Et de préciser qu’il ne s’agit pas seulement d’une ligne politique : “Si on demandait au peuple serbe, je crois qu’il ne choisirait pas non plus. On a parfois l’impression qu’il y a deux Serbie, une de l’Ouest et une de l’Est, que le pays est divisé sur la question. Mais je crois moi que la ligne de séparation passe au coeur de chaque Serbe. Les Serbes vivent à l’occidentale, à l’européenne, avec des valeurs communes de liberté, de démocratie, etc. Mais ils sont orthodoxes, parlent une langue slave et ont une histoire commune avec le “grand frère” russe. Le génie de la Serbie, depuis toujours, c’est de ne pas choisir entre les deux.”

Une idée développée par Vladimir Kolarić, théoricien de la culture et de l’art, écrivain et traducteur à Belgrade, dans un texte publié par Balkans-Actu : « L’identité culturelle, civilisatrice, nationale et religieuse serbe repose sur l’idée répandue que la Serbie se situe “entre l’Est et l’Ouest”. Dans l’imaginaire collectif serbe, le premier archevêque serbe, Saint Sava (XIIe siècle), est souvent cité pour avoir affirmé que la Serbie se trouvait entre l’Est et l’Ouest. Cependant, Saint Sava, en tant que moine hésychaste du Mont Athos, considérait que la Serbie ne devait pas être entre les deux, mais au-dessus de l’Est et de l’Ouest. »

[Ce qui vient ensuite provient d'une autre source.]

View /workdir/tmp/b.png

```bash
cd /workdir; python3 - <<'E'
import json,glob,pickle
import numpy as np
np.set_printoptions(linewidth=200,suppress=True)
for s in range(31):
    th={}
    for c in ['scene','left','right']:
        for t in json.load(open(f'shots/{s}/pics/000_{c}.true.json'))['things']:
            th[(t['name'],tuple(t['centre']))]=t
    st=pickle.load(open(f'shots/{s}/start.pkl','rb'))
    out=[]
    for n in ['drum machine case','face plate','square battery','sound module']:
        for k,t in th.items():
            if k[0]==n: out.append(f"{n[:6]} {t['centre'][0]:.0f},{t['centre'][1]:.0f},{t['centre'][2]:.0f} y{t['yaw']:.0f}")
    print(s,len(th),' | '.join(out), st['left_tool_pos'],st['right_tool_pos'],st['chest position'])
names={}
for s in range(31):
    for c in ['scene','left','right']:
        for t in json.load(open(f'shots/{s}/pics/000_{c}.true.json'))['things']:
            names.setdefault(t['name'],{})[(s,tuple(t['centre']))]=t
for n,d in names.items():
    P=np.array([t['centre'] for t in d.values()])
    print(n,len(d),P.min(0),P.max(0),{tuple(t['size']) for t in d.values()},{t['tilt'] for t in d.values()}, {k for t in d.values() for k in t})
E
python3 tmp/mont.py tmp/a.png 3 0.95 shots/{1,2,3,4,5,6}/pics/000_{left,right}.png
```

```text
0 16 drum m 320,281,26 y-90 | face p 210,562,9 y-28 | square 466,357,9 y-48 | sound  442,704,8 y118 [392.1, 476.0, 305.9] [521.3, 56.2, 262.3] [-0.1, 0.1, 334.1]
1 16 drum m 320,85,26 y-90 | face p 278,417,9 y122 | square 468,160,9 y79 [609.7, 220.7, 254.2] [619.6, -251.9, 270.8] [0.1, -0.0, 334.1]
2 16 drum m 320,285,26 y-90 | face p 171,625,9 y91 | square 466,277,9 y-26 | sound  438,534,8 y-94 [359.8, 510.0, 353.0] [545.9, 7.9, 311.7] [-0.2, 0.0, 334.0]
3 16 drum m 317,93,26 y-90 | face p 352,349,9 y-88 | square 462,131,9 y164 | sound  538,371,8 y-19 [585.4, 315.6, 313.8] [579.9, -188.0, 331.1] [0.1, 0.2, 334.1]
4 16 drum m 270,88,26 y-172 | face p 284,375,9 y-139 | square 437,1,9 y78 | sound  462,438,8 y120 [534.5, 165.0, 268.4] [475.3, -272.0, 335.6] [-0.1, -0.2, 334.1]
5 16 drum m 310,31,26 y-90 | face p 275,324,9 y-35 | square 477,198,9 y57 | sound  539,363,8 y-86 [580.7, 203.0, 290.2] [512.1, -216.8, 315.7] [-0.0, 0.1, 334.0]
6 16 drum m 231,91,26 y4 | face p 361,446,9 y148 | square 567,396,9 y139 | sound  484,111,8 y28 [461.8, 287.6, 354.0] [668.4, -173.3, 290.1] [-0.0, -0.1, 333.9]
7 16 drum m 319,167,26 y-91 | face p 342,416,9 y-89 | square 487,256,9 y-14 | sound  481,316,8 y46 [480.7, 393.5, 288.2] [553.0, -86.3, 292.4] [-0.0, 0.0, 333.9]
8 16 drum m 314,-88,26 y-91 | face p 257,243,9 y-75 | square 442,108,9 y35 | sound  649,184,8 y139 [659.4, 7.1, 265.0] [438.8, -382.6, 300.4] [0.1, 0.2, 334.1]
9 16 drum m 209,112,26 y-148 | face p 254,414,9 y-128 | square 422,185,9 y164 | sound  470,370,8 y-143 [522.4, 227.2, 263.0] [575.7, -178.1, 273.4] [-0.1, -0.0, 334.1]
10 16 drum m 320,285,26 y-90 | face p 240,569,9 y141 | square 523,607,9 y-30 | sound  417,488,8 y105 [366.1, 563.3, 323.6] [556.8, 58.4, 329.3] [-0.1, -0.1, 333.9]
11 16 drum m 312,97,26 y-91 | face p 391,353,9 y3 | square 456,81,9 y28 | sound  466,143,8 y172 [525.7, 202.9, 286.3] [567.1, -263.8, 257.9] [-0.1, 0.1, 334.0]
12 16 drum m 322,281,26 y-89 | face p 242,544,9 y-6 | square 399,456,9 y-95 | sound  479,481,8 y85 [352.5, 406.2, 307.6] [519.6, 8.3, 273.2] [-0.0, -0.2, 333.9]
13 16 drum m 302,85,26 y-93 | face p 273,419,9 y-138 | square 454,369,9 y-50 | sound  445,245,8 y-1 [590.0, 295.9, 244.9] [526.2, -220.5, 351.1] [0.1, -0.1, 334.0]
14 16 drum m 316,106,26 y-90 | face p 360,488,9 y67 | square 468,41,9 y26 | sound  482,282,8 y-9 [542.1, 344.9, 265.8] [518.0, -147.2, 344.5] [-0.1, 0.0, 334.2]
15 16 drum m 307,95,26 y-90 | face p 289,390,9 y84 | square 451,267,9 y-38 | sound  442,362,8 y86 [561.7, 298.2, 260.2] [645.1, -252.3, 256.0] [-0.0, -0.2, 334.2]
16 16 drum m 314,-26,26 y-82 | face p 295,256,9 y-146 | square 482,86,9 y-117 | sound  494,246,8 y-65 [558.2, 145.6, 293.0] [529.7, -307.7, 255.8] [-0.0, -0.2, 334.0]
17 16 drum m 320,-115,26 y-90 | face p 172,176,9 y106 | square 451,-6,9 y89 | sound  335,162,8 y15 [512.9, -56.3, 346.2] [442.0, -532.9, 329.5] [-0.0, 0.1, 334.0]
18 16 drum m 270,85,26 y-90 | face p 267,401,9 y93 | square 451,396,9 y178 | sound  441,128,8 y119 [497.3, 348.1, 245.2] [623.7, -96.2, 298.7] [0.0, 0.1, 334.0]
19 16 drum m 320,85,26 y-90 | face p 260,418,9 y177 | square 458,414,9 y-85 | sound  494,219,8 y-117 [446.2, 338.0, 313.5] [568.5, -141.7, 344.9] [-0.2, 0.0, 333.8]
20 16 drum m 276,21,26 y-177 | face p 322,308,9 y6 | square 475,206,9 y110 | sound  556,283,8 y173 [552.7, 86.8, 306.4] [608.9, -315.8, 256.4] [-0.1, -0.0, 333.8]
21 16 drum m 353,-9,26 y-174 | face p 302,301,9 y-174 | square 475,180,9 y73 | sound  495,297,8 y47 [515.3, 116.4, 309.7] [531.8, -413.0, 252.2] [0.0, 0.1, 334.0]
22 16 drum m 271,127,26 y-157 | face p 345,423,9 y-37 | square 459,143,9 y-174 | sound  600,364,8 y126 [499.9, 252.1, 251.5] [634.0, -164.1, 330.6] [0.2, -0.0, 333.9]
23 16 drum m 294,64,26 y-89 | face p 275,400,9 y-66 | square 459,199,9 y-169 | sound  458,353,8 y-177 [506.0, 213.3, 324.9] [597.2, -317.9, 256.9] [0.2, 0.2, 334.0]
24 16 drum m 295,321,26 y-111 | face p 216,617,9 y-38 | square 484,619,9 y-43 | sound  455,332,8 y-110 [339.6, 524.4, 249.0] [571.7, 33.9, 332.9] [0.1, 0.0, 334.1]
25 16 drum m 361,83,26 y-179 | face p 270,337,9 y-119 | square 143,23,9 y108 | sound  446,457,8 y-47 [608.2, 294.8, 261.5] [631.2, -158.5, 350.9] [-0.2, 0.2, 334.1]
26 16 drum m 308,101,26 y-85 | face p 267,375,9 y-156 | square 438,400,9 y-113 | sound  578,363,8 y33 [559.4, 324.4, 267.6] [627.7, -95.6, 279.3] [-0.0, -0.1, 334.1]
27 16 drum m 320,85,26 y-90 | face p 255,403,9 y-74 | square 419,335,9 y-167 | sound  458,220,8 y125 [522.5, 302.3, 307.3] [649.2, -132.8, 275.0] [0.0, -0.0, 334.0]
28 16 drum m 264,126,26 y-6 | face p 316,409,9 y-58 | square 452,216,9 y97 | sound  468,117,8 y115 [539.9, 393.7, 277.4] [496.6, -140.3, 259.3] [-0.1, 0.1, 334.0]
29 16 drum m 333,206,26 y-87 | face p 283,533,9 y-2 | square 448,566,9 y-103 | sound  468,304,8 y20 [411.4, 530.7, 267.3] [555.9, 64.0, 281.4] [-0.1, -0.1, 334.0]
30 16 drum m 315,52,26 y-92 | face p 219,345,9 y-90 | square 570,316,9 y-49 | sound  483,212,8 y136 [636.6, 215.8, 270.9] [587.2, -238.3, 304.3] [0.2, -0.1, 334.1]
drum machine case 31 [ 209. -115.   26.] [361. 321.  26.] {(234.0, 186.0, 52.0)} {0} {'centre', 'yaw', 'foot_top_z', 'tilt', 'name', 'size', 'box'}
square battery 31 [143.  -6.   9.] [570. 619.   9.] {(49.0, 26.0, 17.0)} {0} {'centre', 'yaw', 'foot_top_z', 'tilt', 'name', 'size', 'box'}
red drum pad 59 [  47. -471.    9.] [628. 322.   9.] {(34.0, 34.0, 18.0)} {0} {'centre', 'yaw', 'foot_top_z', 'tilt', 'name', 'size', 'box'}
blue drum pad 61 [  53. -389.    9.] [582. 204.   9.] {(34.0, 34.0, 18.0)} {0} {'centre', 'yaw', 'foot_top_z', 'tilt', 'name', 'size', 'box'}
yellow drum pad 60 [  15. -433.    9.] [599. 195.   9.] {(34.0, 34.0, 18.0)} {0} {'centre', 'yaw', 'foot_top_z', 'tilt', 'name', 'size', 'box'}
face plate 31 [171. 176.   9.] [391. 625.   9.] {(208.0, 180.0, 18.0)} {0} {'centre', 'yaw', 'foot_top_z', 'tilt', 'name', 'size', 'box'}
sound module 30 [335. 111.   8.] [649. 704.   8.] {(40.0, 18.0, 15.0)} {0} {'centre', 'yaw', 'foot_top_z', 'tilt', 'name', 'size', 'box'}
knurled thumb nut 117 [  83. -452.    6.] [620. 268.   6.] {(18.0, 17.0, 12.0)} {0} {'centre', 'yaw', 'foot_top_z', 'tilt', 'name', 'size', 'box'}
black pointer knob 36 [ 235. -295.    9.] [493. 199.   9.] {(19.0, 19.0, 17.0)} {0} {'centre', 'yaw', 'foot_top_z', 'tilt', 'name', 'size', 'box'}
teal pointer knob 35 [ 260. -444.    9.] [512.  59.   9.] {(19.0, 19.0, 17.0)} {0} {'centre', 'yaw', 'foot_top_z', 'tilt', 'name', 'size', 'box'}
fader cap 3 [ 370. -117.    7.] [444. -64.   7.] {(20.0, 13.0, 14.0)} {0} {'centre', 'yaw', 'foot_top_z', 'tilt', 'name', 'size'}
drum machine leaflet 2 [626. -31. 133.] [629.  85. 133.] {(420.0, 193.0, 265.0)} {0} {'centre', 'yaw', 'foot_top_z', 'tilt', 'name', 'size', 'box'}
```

Partant de là, on comprend bien que la Serbie non seulement ne veuille pas choisir, mais ne le puisse même pas : choisir entre Est et Ouest, ce serait faillir à sa vocation profonde. Les dirigeants de l’UE le comprennent-ils ? JC. Buisson semble le penser, qui conclut : “On voudrait dire à la Serbie qu’on ne veut pas d’elle dans l’UE qu’on ne s’y prendrait pas autrement”.